Design and construction
- Architect: Lyons Israel Ellis
- Structural engineer: Hajnal-Konyi and Myers
- Main contractor: G Minter
- Awards: Architectural Design Project Award, 1966

Listed Building – Grade II
- Official name: Wyndham Court including raised terrace and ramps Wyndham Court including terraces and ramps
- Designated: 22 December 1998
- Reference no.: 1051043

= Wyndham Court =

Social housing block in Southampton, England

Wyndham Court is a block of social housing in Southampton, England. It was designed by Lyons Israel Ellis for Southampton City Council in 1966, and is located near Southampton Central station and the Mayflower Theatre.
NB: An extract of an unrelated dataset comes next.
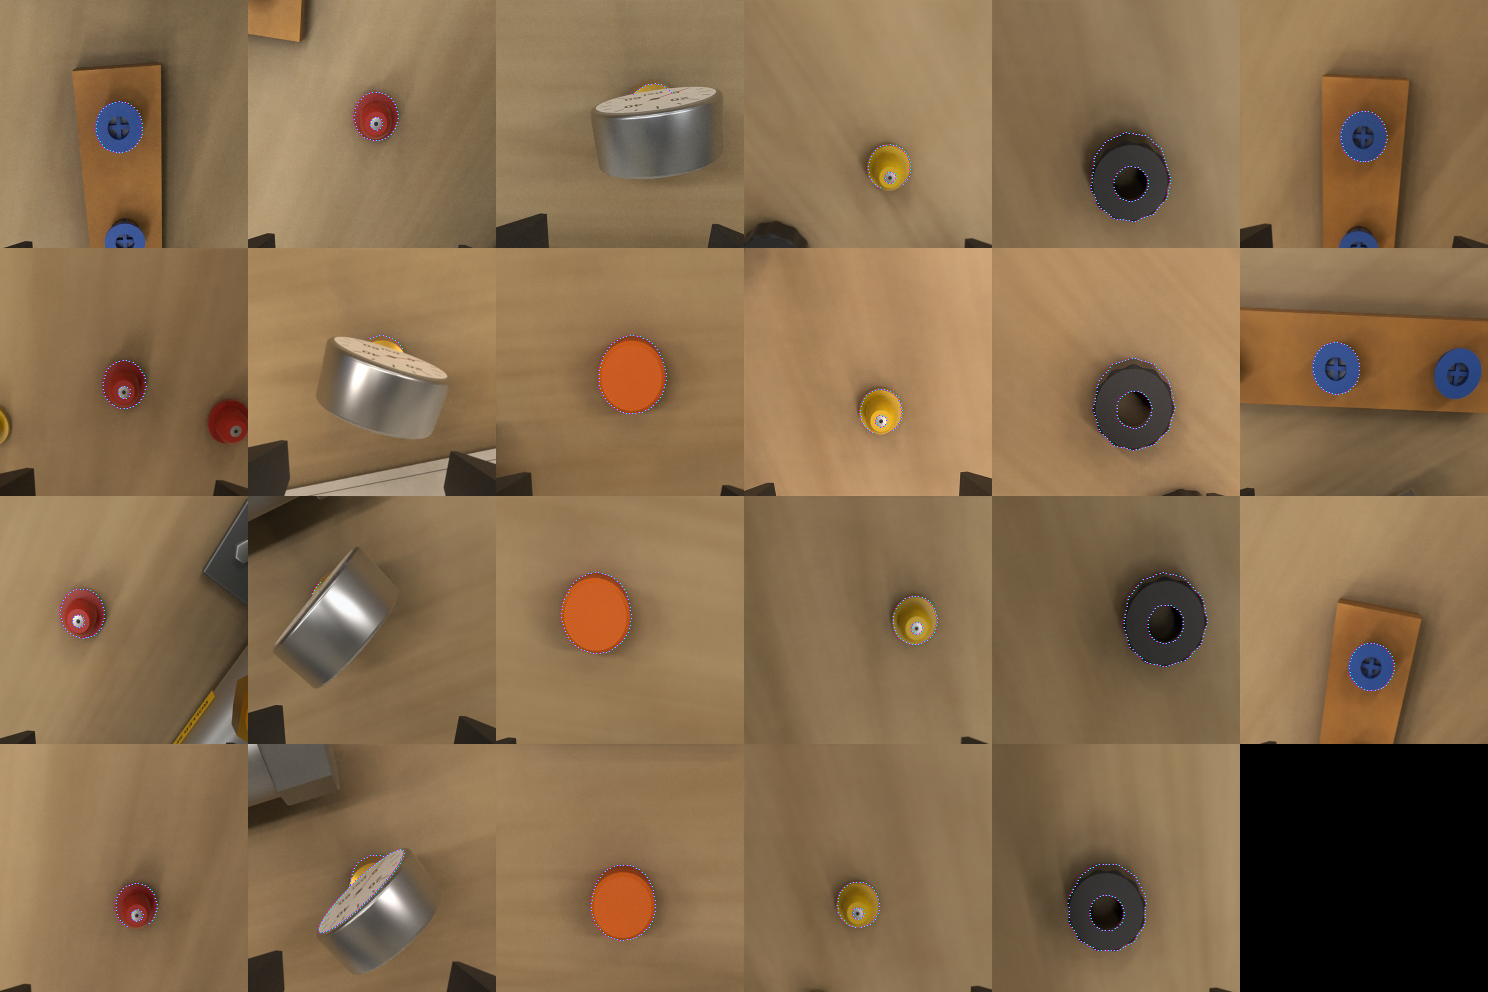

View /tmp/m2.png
Wyndham Court includes 184 flats, three cafes or restaurants and 13 shops, and was completed in 1969.

== Design and construction ==
It was designed by the architecture firm Lyons Israel Ellis, with E.D. Lyons being the partner in charge and architects Frank Linden and Aubrey Hume also assigned to the job. The structural engineers were Hajnal-Konyi and Myers and the firm of builders was G Minter.

== Description ==
The building comprises 184 apartments and sixteen retail outlets, three of which are designated as cafés or restaurants. 122 of the apartments are two or three-bedroom maisonettes, with 61 one-bedroom flats and bedsits on the first and second floors, with the remaining apartment at a higher level, above the maisonettes.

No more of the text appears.